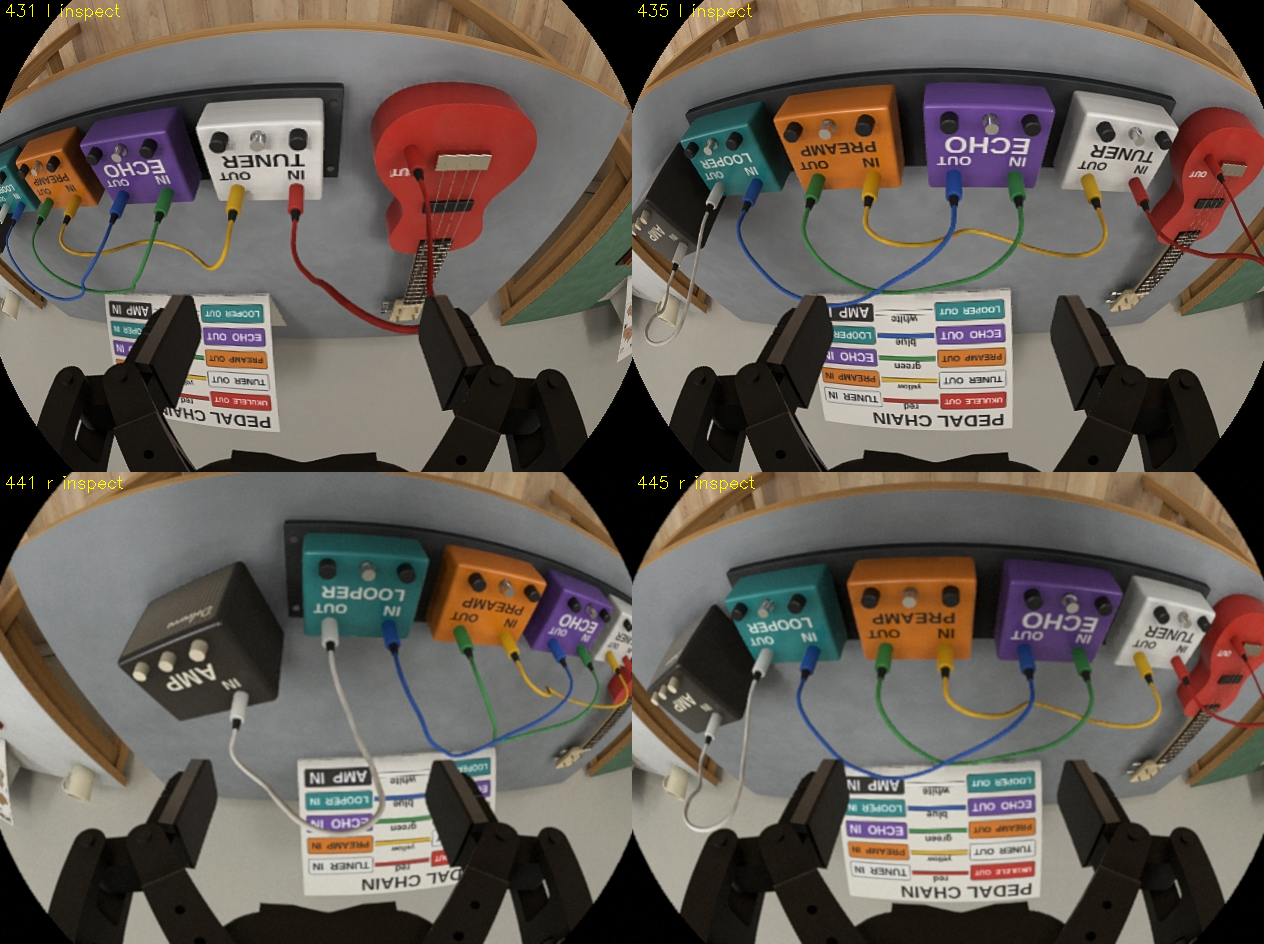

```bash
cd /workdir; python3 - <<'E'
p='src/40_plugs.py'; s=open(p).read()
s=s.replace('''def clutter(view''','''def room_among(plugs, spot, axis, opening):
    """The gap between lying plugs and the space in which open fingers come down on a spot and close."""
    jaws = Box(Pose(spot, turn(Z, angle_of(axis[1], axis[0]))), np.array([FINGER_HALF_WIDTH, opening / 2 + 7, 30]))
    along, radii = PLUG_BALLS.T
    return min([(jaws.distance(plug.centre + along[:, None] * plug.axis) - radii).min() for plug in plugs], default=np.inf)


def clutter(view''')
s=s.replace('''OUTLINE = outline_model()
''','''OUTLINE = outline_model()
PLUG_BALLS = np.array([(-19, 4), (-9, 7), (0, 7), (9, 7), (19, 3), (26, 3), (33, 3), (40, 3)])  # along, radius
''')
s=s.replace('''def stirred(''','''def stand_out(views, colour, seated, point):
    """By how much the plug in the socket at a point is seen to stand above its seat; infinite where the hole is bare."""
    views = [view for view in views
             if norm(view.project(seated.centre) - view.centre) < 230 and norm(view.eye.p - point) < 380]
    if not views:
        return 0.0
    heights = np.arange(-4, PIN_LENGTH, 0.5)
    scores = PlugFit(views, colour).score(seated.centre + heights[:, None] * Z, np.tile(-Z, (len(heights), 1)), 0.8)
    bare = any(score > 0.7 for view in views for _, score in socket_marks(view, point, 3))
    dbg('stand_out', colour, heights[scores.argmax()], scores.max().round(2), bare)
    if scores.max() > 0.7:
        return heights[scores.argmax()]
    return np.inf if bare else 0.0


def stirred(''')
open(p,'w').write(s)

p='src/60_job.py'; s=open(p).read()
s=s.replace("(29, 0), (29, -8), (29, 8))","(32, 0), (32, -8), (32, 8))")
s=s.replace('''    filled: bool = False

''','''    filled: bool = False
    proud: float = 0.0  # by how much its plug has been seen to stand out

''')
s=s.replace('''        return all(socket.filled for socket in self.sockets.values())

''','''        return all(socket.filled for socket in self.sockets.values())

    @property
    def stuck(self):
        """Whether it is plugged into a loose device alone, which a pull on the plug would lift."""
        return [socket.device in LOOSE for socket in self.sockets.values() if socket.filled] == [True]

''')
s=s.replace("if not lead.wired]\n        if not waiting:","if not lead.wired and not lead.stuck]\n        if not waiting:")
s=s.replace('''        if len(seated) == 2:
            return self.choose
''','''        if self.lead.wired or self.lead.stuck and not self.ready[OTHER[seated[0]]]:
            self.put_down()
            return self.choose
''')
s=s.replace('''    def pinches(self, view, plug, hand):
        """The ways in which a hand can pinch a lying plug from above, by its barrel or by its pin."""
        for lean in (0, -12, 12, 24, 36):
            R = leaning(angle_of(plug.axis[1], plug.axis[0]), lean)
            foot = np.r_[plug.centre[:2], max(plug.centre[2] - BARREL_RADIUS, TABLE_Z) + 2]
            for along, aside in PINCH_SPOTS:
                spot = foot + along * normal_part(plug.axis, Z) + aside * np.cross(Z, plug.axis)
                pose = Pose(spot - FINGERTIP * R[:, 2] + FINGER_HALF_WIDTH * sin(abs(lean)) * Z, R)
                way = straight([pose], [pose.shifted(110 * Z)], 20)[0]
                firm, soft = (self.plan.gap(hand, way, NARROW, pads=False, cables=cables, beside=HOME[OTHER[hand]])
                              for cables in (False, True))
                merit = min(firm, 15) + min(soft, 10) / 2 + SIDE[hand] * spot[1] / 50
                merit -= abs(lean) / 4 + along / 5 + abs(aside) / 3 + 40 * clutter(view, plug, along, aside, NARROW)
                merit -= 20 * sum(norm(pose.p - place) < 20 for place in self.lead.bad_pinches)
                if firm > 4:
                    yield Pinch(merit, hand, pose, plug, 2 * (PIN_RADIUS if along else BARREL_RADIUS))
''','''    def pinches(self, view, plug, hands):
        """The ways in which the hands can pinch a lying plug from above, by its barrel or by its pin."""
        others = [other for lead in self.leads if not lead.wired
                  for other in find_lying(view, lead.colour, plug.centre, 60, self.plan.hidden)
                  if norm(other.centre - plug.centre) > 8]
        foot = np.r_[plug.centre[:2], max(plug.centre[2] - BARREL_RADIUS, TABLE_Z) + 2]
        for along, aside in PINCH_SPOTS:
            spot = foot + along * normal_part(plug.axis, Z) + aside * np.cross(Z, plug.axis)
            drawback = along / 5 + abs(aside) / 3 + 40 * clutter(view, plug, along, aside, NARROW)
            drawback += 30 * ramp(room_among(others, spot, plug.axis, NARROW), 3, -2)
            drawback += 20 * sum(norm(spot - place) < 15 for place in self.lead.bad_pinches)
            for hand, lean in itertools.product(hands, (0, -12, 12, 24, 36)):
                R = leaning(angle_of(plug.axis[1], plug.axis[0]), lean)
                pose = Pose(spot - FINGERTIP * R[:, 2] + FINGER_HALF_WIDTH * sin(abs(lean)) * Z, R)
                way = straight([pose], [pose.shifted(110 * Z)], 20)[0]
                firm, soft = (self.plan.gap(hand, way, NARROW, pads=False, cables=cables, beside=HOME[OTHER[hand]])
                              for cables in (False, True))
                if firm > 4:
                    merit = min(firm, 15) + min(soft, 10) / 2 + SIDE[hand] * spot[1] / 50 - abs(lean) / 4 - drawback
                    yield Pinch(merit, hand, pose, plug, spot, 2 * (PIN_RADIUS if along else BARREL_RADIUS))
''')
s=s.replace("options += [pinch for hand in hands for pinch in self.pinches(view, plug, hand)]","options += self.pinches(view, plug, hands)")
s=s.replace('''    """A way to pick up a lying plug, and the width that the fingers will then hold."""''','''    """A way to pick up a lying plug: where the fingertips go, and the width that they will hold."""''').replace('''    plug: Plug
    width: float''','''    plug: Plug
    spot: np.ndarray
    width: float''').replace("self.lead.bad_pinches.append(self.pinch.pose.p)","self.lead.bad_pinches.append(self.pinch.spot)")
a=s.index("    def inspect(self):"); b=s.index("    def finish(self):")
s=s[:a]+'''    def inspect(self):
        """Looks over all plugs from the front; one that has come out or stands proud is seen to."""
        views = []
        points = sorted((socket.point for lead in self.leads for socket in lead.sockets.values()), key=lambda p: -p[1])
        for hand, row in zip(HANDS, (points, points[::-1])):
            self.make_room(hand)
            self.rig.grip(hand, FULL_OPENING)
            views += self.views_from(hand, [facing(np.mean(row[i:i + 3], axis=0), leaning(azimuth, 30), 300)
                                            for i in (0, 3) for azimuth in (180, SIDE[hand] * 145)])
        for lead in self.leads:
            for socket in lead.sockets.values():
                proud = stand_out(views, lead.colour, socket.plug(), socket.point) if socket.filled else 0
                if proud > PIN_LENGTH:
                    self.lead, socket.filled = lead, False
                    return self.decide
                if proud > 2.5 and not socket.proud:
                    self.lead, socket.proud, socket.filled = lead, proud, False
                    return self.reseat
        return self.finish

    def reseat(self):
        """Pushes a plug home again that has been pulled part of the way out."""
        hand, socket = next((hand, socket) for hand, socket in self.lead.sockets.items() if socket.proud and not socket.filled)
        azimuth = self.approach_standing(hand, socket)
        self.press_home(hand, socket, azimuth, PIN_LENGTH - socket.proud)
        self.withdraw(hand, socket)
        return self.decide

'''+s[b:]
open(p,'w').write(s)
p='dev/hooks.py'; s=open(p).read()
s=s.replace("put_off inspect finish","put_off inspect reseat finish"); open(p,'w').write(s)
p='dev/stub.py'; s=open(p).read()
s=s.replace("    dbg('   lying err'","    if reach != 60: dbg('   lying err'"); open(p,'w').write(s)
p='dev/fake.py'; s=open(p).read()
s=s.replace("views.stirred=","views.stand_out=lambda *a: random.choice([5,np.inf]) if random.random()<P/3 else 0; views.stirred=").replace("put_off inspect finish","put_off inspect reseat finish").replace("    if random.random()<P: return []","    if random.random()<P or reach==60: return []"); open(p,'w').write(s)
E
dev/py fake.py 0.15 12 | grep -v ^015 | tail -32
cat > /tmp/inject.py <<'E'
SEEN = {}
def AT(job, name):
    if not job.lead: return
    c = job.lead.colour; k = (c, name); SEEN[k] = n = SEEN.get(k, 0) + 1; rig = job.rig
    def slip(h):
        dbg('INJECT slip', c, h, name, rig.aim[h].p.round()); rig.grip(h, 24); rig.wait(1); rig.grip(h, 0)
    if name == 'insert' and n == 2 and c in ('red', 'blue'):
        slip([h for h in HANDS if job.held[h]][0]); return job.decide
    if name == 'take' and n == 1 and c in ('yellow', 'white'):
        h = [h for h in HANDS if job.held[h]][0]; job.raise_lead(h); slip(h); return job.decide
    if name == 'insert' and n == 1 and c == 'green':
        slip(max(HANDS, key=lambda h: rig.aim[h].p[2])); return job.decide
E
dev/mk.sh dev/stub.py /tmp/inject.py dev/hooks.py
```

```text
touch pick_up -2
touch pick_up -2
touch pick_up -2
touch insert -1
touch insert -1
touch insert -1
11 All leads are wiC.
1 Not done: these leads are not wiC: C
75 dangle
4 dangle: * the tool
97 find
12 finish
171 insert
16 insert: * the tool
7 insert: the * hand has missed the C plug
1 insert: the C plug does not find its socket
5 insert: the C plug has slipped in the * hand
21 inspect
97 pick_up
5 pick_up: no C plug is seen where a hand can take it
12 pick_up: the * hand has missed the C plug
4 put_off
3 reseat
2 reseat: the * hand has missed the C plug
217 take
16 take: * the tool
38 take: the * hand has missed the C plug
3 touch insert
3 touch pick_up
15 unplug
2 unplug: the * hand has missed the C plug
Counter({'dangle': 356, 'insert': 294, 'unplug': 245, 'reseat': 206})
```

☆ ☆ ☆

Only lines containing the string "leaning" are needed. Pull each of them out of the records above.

            R = leaning(angle_of(plug.axis[1], plug.axis[0]), lean)
                R = leaning(angle_of(plug.axis[1], plug.axis[0]), lean)
            views += self.views_from(hand, [facing(np.mean(row[i:i + 3], axis=0), leaning(azimuth, 30), 300)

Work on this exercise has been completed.